You probably already understand that in the computer memory, all numeric information is represented as ones and zeros, so at the most basic level, there isn't anything special about dates or times. However, when working with real data in business and technical projects, we tend to think about time or dates in their own units, differently from other numbers. Time is most often thought of as hours, minutes, or seconds, and dates are usually years, months, and days. Other common patterns are the weekdays, day of the week, business days, and quarters. We often group data into bins of days, weeks, months, or quarters. Within these bins, there might be data every second, minute, hour, or on some other or even random period. Because it is natural to think of dates and time of day together, Python in general, and pandas in particular, provides objects to make it easy to work this way.

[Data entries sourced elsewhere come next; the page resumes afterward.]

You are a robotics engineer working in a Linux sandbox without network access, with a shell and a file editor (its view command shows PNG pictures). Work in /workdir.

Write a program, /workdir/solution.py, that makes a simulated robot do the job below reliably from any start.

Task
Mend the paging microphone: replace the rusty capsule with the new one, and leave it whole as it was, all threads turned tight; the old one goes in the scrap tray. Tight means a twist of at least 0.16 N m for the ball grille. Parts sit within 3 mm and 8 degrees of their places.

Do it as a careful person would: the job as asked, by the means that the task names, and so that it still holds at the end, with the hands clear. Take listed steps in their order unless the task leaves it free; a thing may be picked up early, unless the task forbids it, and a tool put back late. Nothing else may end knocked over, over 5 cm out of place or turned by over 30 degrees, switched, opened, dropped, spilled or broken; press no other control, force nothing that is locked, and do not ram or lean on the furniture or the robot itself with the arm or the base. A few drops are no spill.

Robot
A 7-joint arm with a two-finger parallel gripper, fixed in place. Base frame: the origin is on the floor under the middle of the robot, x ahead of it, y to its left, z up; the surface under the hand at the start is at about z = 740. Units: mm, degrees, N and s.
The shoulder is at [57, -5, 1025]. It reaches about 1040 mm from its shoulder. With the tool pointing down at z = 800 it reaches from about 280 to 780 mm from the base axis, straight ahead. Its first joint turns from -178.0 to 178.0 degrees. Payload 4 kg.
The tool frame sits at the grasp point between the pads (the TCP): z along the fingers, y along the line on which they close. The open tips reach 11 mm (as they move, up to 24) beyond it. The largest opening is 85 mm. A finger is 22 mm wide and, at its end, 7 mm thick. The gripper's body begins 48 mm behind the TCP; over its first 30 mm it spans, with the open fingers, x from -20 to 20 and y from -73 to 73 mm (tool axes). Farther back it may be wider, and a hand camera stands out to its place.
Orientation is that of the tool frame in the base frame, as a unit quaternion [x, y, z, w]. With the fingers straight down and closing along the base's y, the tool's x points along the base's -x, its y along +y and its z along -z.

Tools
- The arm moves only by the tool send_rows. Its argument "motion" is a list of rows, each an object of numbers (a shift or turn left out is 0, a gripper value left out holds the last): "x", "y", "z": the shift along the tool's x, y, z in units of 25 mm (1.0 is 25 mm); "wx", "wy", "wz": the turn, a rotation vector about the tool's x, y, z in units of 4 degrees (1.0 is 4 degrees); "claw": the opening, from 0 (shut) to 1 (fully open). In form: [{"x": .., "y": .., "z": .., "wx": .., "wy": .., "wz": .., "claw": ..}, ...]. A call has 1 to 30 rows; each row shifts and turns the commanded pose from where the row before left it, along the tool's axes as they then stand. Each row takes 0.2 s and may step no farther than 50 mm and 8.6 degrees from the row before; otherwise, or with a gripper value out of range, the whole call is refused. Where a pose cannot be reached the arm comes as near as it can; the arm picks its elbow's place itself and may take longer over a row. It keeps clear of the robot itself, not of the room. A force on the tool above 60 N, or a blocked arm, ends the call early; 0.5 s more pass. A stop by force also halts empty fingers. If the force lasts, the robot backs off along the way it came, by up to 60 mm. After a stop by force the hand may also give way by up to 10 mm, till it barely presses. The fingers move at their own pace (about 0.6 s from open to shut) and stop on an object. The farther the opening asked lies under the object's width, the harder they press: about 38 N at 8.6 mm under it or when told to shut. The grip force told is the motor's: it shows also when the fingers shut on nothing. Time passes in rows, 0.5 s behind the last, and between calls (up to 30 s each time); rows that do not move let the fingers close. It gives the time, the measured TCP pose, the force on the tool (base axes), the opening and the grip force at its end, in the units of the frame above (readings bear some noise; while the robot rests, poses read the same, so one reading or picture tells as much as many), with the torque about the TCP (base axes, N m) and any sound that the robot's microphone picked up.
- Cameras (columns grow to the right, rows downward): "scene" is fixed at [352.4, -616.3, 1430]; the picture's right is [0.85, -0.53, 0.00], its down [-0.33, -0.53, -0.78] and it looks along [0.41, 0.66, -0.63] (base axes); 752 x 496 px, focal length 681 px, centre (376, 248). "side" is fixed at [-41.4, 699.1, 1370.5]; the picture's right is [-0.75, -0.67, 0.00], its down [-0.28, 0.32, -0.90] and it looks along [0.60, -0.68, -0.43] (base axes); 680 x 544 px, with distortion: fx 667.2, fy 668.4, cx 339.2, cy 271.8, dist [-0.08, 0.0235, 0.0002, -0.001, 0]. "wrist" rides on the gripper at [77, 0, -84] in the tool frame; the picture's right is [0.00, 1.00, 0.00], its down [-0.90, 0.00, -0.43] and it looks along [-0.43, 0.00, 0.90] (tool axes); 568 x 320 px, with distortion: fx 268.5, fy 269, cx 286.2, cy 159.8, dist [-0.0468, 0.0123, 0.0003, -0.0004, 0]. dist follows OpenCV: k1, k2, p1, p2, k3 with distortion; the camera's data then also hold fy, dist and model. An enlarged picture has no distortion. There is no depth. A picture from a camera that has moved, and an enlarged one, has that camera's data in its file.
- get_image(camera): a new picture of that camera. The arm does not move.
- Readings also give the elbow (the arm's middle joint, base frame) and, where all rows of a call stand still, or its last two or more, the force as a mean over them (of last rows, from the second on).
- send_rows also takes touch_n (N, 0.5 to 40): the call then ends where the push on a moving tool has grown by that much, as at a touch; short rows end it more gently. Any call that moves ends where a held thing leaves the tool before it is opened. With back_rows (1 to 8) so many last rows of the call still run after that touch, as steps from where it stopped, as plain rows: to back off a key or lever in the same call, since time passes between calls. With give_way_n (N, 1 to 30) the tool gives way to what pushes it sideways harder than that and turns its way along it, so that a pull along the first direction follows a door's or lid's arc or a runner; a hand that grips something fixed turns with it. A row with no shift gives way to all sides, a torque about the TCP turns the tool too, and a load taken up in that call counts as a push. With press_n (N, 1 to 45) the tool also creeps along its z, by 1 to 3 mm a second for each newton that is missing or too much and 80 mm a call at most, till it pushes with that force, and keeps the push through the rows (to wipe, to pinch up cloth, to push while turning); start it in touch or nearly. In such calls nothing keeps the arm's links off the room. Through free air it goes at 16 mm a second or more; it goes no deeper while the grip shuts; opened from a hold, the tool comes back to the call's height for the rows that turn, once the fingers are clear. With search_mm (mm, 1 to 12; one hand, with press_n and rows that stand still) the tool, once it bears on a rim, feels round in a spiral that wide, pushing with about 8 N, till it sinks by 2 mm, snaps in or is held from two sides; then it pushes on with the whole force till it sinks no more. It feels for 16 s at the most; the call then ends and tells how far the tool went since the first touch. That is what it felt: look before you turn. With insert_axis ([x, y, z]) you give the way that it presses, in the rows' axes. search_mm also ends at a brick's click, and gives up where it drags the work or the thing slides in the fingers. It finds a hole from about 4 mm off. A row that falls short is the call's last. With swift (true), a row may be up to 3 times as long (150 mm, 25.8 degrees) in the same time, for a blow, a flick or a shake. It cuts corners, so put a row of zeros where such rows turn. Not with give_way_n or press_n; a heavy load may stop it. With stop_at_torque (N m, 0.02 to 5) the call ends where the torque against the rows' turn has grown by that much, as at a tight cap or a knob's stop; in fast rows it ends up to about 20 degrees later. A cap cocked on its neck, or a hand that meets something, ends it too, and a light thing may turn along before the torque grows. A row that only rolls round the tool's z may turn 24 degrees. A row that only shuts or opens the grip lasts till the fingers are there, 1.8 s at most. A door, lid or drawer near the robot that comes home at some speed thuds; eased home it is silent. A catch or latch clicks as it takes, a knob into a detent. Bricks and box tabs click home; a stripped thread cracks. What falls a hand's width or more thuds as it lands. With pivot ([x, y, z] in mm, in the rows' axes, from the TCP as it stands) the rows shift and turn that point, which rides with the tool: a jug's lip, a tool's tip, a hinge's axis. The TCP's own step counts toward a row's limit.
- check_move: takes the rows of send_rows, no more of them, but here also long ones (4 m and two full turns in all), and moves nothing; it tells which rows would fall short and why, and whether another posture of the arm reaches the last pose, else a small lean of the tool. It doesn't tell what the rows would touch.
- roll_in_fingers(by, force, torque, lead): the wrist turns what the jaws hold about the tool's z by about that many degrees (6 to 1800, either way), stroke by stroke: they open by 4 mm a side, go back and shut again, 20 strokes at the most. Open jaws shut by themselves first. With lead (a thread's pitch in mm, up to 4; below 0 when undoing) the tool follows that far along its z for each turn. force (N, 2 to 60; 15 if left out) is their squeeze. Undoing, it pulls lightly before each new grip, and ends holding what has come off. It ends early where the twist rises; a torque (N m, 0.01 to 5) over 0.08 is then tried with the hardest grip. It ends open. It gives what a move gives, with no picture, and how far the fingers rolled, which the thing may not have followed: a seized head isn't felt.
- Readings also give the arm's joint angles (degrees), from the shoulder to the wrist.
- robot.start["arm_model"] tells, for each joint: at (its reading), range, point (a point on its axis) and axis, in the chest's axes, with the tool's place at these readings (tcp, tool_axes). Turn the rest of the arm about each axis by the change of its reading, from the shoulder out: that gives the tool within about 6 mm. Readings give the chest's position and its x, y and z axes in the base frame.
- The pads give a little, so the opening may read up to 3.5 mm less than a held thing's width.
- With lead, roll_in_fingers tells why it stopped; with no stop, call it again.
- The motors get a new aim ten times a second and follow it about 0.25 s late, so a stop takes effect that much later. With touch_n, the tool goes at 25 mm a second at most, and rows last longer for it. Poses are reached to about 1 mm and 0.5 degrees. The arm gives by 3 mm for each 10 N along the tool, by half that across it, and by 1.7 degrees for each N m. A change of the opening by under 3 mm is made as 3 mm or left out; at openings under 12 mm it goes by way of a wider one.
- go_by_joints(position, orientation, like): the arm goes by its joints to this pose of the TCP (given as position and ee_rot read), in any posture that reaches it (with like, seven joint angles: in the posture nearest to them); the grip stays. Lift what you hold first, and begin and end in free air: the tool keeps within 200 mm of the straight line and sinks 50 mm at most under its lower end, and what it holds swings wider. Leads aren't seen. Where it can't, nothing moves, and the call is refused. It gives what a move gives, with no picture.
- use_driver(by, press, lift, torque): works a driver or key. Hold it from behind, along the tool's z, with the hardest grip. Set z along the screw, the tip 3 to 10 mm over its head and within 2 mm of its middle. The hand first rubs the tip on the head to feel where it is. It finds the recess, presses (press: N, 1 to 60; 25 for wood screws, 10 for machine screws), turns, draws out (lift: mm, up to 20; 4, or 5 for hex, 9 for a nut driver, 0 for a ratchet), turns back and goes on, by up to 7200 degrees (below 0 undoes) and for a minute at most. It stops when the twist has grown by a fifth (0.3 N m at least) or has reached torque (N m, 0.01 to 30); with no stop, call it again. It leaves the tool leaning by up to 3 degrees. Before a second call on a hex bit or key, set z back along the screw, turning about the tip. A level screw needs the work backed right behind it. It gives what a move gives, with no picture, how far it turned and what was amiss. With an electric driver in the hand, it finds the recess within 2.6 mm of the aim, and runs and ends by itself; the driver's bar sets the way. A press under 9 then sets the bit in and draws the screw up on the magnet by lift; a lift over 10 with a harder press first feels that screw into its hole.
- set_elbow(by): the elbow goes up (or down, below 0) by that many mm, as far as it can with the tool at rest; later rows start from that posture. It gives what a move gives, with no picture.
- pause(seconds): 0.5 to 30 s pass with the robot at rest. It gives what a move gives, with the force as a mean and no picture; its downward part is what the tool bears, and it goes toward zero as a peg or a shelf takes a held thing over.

The most fundamental time component in pandas is Timestamp, and it is equivalent to Datetime in Python, provided by the datetime package. Timestamp is used as the index for pandas time series data types, as we'll see a bit later. pandas provides the Timestamp method to convert various types of data into timestamps. Here, we convert a string in a familiar date format into a pandas timestamp:
my_timestamp = pd.Timestamp('12-25-2020')
my_timestamp
This code snippet produces the following output:
It's intuitive that Timestamp consists of year, month, day, hour, minute, and second. Since we did not provide any time information, Timestamp() assumes that the time portion is 00:00:00. The fact that Timestamp has these components is what makes pandas times series operations so flexible. To illustrate that pandas is already simplifying things for us, here, we import Python datetime, and use it to accomplish the same conversion:
from datetime import datetime
my_datetime = datetime.strptime('12-25-2020','%m-%d-%Y')
my_datetime
This produces the following output:
You can see that, in the case of using the datetime method, we have to provide a date format for Python to decode the string. The two resulting objects have very similar methods available to them.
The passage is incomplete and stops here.